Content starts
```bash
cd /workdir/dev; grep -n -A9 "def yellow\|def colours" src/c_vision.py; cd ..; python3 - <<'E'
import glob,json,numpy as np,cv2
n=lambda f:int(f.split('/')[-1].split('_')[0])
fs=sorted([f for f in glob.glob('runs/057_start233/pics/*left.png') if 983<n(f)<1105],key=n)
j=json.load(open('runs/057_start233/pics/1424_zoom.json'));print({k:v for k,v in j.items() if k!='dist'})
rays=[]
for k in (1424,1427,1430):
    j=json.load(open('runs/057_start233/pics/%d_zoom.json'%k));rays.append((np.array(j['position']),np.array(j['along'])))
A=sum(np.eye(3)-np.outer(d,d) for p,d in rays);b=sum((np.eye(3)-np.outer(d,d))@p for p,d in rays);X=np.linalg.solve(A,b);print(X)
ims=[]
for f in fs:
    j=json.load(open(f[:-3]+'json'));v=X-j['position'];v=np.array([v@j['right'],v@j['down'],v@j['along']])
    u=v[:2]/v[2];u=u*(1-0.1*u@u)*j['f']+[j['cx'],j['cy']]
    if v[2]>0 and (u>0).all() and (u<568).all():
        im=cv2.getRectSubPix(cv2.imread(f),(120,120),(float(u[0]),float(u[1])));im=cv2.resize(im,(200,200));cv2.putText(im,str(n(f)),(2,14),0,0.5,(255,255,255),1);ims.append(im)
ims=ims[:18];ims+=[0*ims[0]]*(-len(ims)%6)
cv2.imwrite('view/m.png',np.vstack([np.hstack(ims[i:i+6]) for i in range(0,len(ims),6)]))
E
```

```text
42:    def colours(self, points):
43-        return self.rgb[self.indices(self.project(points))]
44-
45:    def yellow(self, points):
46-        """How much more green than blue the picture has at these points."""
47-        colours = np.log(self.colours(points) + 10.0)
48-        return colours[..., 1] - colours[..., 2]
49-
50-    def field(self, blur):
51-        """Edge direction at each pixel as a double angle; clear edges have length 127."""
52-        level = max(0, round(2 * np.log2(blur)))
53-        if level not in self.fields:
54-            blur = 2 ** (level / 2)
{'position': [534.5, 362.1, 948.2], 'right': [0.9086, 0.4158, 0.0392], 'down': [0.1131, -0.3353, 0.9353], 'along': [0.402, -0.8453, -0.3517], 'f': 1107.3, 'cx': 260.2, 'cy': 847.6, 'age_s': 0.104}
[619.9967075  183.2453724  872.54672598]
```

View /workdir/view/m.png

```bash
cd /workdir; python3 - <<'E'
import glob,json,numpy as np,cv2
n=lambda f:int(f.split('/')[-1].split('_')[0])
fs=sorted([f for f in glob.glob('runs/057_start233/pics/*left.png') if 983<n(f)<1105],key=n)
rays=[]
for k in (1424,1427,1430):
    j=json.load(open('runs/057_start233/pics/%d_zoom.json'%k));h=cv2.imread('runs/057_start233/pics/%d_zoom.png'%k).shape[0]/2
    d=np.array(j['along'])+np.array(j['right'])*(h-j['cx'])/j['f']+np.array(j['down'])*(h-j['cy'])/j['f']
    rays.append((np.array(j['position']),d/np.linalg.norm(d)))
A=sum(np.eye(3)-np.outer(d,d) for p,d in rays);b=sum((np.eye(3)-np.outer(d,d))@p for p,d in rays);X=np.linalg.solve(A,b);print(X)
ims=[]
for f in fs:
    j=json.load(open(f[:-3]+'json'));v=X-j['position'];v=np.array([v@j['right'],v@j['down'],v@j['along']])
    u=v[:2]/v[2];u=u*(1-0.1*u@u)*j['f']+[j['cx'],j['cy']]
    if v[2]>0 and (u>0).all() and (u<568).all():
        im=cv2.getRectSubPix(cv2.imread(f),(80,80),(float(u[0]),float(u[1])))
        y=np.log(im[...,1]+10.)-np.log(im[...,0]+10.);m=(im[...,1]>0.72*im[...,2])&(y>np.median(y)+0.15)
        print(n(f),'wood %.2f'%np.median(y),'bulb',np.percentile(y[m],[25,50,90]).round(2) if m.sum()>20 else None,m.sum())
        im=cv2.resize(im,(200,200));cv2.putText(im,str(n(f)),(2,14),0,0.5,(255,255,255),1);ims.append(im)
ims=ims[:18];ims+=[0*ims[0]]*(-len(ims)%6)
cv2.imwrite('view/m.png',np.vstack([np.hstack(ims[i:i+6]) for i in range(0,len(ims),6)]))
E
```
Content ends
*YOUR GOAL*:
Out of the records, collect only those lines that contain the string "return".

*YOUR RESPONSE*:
43-        return self.rgb[self.indices(self.project(points))]
48-        return colours[..., 1] - colours[..., 2]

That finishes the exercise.